OJH: Fundamos la CNCH180 hace poco más de año y medio, gracias a la gentileza de la amiga hostosiana Monserrate (Ate) Matos, directora del Museo Defilló, de Mayagüez, que nos brindó allí un espacio durante la Campechada de abril 2018, para que los estudiosos hostosianos discutiéramos qué hacer de cara a la crisis que confronta nuestro pueblo. Esta asociación tiene varios propósitos. El principal en estos momentos es difundir el pensamiento hostosiano: que nuestra gente, de todas las profesiones y clases sociales, conozca las propuestas de Hostos y sus logros, no solo como educador, sino también como activista, promotor de los derechos de la mujer y de los obreros, abolicionista anti-racista y luchador anticolonial. Hostos es el intelectual de mayor reconocimiento en nuestra historia: escribe sobre Shakespeare, sobre la necesidad de reformas penales, sobre la ciencia, escribe varias novelas y diarios, publica diversos tratados: jurídico, de sociología, ética, filosofía, sobre pedagogía y sobre geografía; su labor periodística (apenas estudiada) es inmensa; denuncia la opresión de los marginados; es autor de cuentos y obras de teatro para niños… y no se estudia en prácticamente ninguna institución de este país, Es importante que nuestros intelectuales y nuestros luchadores conozcan la pertinencia del pensamiento hostosiano, porque no es solo que sus logros sean motivo de orgullo para nuestro país, sino que además su pensamiento anti-colonial—que promueve la educación descolonizadora y la autogestión—es de una absoluta actualidad y pertinencia, una de las claves sobre cómo responder a la crisis.

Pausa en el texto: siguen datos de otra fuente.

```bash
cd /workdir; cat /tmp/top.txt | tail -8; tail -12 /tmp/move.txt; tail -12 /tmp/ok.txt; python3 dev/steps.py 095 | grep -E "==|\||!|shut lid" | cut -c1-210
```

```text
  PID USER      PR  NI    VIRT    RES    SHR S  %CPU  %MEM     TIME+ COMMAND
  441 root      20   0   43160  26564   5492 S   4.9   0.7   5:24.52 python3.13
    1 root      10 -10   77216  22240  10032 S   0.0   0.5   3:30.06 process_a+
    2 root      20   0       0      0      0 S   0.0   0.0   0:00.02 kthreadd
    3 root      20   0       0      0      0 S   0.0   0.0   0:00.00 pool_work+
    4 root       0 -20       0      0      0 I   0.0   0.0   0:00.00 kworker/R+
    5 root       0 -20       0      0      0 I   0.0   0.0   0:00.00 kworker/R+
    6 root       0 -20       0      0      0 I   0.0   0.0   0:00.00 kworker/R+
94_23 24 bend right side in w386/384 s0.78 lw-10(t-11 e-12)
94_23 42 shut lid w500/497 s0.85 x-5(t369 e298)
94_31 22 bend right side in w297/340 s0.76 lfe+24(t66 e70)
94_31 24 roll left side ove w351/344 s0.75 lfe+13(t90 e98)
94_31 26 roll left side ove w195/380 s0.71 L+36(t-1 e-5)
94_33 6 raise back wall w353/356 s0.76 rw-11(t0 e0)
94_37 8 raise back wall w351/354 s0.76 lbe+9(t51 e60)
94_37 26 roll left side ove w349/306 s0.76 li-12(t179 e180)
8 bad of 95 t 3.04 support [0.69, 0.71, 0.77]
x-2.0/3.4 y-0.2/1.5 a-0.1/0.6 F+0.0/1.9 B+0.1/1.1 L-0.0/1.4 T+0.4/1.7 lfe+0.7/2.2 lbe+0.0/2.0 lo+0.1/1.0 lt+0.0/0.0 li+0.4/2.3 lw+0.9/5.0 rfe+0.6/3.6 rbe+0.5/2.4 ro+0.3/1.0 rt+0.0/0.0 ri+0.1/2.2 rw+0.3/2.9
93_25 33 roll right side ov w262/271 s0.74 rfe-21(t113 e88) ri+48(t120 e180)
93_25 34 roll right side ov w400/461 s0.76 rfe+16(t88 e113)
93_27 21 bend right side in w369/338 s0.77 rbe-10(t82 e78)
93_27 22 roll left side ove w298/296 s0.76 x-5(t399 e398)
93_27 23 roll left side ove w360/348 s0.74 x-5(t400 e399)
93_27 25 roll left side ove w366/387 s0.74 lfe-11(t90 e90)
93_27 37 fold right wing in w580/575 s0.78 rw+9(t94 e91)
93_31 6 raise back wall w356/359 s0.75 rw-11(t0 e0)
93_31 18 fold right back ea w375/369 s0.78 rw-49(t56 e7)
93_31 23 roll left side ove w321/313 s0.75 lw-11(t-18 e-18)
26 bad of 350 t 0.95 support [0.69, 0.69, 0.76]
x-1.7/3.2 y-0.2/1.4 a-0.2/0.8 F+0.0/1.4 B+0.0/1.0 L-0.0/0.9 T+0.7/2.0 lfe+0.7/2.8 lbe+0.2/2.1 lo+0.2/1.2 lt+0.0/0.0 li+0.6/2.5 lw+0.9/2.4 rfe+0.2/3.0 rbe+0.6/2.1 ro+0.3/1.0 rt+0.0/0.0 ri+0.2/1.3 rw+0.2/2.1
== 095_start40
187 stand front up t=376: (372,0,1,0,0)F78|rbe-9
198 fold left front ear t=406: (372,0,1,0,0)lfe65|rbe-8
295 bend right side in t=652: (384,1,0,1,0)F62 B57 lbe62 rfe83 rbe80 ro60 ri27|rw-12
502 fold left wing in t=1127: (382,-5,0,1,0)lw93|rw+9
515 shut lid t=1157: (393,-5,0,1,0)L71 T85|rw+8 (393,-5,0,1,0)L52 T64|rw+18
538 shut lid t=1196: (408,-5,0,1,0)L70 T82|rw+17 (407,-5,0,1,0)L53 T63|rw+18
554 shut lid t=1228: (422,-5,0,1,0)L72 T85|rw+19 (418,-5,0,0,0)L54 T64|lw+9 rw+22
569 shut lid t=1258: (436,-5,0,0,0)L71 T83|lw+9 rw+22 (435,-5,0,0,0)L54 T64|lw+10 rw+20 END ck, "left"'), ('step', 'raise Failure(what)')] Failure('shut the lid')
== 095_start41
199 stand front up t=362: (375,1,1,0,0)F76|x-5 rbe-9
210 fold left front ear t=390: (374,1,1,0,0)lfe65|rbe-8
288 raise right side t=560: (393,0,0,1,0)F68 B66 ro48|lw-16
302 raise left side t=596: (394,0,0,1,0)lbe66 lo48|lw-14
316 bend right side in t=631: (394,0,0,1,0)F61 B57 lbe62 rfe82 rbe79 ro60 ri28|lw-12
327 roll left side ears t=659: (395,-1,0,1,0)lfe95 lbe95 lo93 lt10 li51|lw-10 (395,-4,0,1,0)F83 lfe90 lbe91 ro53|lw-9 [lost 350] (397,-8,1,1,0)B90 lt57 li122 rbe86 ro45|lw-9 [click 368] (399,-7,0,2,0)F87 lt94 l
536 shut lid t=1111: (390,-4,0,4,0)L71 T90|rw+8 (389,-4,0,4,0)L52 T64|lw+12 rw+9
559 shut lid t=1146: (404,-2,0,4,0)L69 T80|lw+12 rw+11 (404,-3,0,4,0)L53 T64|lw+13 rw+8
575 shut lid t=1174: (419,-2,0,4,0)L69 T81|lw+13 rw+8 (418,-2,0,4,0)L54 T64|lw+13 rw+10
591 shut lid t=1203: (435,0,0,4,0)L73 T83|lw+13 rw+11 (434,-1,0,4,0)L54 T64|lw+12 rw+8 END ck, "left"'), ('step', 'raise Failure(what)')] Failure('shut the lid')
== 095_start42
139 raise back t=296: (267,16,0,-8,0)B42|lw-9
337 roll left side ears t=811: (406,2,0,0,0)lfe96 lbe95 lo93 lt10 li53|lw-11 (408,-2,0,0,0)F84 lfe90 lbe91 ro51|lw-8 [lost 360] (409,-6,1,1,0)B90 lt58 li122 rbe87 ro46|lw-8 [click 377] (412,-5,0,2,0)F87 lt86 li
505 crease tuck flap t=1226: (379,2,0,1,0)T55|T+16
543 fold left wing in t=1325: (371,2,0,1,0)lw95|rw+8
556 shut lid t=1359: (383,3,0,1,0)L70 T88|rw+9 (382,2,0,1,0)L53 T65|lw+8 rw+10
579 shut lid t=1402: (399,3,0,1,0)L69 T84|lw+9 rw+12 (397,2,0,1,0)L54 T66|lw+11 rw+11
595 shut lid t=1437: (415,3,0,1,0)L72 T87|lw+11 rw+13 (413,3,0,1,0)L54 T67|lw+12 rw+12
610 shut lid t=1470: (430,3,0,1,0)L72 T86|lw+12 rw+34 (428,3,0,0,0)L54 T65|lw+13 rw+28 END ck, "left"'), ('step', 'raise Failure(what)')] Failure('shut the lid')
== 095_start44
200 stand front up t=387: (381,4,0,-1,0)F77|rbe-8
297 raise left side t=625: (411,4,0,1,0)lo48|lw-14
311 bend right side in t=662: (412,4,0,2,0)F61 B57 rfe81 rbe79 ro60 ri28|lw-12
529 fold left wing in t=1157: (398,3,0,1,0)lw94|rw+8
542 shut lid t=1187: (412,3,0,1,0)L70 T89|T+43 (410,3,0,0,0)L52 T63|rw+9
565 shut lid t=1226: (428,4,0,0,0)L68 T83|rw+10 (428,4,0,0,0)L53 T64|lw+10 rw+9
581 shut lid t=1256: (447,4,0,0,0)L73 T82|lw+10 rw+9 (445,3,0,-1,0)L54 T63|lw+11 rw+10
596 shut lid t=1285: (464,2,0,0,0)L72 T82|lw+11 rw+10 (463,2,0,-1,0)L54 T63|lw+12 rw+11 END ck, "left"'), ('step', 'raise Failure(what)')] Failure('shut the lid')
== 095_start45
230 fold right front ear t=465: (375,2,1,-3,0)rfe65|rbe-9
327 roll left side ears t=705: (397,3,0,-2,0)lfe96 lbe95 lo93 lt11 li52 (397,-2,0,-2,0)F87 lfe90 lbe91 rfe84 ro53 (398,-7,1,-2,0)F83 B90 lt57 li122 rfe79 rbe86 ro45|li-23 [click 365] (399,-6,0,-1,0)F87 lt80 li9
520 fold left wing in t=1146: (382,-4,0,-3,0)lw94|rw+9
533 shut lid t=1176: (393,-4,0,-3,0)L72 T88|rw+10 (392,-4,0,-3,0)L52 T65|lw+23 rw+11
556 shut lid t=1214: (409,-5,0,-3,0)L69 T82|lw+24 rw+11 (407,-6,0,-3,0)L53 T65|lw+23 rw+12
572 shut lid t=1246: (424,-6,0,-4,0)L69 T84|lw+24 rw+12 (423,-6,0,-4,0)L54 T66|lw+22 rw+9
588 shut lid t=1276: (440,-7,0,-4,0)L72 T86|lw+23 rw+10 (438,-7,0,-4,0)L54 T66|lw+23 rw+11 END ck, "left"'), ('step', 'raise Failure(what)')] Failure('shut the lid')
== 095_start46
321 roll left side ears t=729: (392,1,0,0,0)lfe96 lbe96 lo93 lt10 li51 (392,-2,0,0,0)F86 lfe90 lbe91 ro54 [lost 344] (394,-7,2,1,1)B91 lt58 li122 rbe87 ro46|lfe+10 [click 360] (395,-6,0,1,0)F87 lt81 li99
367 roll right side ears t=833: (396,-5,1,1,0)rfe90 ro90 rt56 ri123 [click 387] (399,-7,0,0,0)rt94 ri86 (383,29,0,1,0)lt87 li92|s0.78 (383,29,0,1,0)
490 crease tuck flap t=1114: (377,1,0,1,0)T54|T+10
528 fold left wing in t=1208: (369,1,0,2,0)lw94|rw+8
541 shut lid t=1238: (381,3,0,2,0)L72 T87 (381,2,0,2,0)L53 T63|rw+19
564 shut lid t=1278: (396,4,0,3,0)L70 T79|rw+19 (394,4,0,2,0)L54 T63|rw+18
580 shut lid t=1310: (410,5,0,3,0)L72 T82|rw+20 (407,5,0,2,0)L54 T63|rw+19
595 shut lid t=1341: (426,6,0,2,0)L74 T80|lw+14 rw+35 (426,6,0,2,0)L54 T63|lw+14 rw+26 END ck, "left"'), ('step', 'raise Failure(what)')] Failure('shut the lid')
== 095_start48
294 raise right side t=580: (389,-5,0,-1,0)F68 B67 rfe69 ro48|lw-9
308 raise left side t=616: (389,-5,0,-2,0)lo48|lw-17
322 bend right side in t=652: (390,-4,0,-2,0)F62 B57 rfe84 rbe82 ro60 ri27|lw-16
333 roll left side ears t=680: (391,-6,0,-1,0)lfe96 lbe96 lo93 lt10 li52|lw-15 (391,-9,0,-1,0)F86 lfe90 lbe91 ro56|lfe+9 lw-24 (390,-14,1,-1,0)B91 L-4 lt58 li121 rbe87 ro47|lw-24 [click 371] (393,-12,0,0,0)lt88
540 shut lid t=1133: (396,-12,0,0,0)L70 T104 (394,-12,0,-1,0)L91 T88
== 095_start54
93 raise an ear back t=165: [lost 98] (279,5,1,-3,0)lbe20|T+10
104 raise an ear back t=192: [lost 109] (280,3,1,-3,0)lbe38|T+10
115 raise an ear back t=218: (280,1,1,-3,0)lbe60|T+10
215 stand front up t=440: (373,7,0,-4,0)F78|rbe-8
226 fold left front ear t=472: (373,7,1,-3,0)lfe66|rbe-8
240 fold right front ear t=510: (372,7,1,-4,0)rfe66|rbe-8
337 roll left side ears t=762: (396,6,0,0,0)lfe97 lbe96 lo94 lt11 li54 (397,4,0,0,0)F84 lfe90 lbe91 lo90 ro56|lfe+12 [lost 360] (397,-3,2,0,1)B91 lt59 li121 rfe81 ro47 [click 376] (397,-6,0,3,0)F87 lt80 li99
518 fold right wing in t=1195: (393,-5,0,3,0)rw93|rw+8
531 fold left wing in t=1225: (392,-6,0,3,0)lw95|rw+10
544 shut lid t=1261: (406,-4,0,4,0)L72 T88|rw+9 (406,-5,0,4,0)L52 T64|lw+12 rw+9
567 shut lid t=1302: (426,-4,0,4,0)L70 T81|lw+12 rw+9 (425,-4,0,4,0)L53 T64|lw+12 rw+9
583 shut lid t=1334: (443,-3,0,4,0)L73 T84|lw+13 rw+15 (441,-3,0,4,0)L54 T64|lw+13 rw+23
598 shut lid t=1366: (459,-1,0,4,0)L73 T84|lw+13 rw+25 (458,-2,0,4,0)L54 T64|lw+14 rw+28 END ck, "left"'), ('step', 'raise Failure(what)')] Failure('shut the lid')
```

Como una iniciativa de la CNCH180, estamos realizando una serie de 15 programas radiales: Hostos desde nuestro tiempo, que pueden escucharse por Radio San Juan (internet), de acceso libre y para que las emisoras de radio en cualquier lugar del mundo puedan transmitir esos programas sin costo alguno, pues son de interés público. Son entrevistas y discusiones con especialistas de las diversas disciplinas a las que aportó el insigne mayagüezano, y con artistas que nos hablan sobre cuál fue el proceso creativo cuando hicieron obra sobre los escritos o el quehacer de Hostos. Se puede acceder a esos programas en la siguiente dirección del internet: https://soundcloud.com/radiosanjuan/sets/proyecto-hostosiano.
En un momento próximo quisiéramos hacer una edición impresa y otra electrónica de esos programas para que sirvan de lectura en la educación de niños, niñas y jóvenes en las escuelas. Estamos tratando de democratizar y difundir el pensamiento hostosiano. Porque además a nuestro pueblo le compete conocer la labor de los que han luchado por sus derechos. Y Hostos —aun con sus equivocaciones— fue un verdadero gigante en los múltiples y diversos empeños y saberes que inició y cultivó. En el curso exploraremos con Hostos dos planteamientos paralelos: primero, la historia de nuestras luchas nos ayuda no solo a entender mejor nuestro país, sino también a prepararnos para las luchas que confrontamos; segundo: no hemos sabido utilizar el gran potencial que nos ofrece la educación popular. Los dos elementos deberían andar juntos. En eso estamos.